I know a couple weeks ago, I had a hard time with Sister Abril, but We have been together for a whole transfer now, and I have just come to love that girl. I have prayed for the spirit's guidance to help me move forward in our friendship and companionship. It is hard having a comp, but if we choose to love that person and enjoy being around them then that is when we will have a successful missionary. Sister Kendall and I got along no problem! At times I miss having a companion like her but I have decided to search for the good things in that person.
This week has been way interesting. We tracted into this investigator named Michael and he was a lot like Bob, he didn't know where he stood in religion. We taught him the plan of salvation and he loved it! We asked him to search the scriptures and pray, and then we would talk about his experience the next day, he said okay. The next day we went to visit him he had a stack of papers full of ANTI-MORMON. We went there thinking that he tried to read and pray but he had some anti, and he had many questions for us. So, We let him ask questions and we answered them no problem and that really bothered him!

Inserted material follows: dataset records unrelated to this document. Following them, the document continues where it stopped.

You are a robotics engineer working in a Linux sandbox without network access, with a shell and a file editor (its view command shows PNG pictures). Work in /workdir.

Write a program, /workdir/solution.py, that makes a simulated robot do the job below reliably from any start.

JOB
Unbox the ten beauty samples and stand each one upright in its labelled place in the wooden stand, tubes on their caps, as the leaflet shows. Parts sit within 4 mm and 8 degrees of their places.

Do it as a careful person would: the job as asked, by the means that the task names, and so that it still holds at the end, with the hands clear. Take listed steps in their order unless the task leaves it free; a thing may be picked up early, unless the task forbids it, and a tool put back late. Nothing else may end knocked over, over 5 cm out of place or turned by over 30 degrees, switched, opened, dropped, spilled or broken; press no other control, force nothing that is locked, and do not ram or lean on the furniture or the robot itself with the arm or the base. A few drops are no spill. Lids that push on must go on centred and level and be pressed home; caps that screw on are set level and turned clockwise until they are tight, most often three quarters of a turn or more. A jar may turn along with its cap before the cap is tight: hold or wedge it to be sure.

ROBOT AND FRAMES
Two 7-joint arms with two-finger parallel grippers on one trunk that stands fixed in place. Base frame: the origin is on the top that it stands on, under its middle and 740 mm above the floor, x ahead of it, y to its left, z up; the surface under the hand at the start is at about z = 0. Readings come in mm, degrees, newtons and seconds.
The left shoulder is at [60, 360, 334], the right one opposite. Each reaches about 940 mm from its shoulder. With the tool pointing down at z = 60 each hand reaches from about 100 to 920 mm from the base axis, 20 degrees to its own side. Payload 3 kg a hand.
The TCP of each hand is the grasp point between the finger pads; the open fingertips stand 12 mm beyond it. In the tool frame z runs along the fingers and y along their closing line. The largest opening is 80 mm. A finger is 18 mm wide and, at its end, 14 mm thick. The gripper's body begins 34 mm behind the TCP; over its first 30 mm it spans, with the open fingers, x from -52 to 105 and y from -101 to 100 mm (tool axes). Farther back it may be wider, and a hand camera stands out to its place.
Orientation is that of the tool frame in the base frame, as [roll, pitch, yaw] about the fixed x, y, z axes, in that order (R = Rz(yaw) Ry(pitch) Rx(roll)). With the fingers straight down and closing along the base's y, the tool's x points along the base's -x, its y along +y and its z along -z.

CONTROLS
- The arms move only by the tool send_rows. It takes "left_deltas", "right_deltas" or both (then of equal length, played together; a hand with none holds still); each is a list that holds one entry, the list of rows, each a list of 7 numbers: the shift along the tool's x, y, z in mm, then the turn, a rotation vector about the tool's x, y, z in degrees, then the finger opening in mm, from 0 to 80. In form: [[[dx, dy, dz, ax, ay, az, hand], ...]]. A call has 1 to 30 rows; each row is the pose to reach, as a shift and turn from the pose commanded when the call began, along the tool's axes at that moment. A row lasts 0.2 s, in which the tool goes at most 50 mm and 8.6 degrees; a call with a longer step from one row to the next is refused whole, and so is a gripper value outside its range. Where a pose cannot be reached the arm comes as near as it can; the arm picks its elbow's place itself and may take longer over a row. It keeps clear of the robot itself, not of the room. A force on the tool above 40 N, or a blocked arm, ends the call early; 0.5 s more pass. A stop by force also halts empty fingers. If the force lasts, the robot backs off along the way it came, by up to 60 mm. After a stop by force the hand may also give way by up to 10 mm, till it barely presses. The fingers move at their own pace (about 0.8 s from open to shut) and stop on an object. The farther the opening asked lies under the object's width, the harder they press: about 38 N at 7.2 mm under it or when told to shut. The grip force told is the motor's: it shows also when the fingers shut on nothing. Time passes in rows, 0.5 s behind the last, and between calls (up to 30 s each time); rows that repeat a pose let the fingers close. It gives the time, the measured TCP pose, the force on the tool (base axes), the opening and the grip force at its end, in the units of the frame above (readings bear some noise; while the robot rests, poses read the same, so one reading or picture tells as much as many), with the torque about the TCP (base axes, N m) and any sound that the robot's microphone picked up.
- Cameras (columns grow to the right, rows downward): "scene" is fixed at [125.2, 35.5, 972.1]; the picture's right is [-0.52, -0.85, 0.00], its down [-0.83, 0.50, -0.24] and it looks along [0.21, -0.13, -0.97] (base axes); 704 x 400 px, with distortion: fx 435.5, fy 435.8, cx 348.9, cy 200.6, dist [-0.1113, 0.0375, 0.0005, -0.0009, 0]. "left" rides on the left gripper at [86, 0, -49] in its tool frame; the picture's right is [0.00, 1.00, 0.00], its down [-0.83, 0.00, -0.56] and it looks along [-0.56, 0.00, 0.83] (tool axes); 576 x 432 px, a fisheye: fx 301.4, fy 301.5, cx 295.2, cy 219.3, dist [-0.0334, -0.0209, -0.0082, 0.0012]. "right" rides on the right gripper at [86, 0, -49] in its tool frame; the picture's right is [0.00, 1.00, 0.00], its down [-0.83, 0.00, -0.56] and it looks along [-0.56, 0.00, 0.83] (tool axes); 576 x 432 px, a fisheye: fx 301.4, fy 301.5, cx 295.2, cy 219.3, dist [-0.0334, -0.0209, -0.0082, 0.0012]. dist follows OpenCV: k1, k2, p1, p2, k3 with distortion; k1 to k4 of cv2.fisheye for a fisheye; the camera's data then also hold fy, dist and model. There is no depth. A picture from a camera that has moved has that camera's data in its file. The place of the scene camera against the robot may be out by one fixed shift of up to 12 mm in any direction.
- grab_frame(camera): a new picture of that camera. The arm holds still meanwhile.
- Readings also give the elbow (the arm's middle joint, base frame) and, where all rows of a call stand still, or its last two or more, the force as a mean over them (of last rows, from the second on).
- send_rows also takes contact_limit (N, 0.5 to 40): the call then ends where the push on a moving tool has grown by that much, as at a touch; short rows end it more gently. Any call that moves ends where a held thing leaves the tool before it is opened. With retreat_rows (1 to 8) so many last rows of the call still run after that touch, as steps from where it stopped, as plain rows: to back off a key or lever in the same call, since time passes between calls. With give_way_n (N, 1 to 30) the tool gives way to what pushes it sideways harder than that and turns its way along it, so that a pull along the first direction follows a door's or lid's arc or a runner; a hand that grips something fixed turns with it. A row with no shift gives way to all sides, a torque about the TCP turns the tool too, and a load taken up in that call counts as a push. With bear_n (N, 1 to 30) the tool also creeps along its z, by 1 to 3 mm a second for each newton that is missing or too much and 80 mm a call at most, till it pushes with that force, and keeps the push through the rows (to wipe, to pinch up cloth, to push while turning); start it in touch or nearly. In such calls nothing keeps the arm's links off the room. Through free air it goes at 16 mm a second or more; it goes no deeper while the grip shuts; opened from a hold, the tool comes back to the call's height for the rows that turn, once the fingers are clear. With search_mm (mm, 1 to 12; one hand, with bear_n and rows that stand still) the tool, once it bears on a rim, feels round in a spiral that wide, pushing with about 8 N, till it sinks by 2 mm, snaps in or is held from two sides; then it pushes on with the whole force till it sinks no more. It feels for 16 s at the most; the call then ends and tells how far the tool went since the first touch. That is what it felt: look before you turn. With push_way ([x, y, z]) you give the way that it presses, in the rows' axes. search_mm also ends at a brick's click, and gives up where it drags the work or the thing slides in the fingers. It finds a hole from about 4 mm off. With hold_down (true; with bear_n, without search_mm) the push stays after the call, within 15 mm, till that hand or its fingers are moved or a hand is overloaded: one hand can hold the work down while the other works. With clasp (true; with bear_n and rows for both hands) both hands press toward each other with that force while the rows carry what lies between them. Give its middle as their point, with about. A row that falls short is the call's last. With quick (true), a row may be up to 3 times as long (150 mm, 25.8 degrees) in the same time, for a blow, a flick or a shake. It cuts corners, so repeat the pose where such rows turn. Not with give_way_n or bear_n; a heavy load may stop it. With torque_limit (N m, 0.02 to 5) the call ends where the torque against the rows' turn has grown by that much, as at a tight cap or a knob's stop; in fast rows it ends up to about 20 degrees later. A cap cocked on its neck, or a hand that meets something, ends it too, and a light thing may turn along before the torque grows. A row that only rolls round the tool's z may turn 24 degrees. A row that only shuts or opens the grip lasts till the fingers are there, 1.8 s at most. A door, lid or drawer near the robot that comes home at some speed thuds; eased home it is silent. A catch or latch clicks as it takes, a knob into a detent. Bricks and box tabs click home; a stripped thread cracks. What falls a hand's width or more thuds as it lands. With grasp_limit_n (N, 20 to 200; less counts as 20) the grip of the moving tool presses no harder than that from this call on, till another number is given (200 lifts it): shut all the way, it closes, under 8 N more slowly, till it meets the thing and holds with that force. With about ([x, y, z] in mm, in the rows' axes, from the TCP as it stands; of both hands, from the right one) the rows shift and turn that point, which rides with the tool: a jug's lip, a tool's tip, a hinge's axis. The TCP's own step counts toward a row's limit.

So he tried to tell us some of the things he read and said that what we believed wasn't true and that there is no God,and if there was a God, then he would send us all to hell. No Jesus Christ, and that we were not saved from our sins. Man, I was just so upset. Here was this man telling my comp and I these things and I just spoke up with tears in my eyes and said, " I know this church is true. I know that joseph smith did see what he saw, I know that Jesus Christ was my savior and that he did die on the cross for me. If I was the last person to believe these things, I would still stand up for myself. If my life was on the line I would die for my beliefs in this church. " And he was stunned, he knew that I had a strong conviction for this church. I told him that I would be glad to offer the closing prayer and then leave. The sad thing about this story, is that I loved this man. I really did. God has given me a gift to love people, and that is why this was so sad. It broke my heart that he really thought that There was no savior to save us. It broke my heart that he thought if there was a God he wouldn't care for us. There are some people in this world who really do feel this way. Who really do have these thoughts. I am so grateful for my conviction in the gospel. I am grateful to have chosen for MYSELF to believe these things, and then share them with others. I am sorry this is such a long email, but these were my thoughts this week. I love you!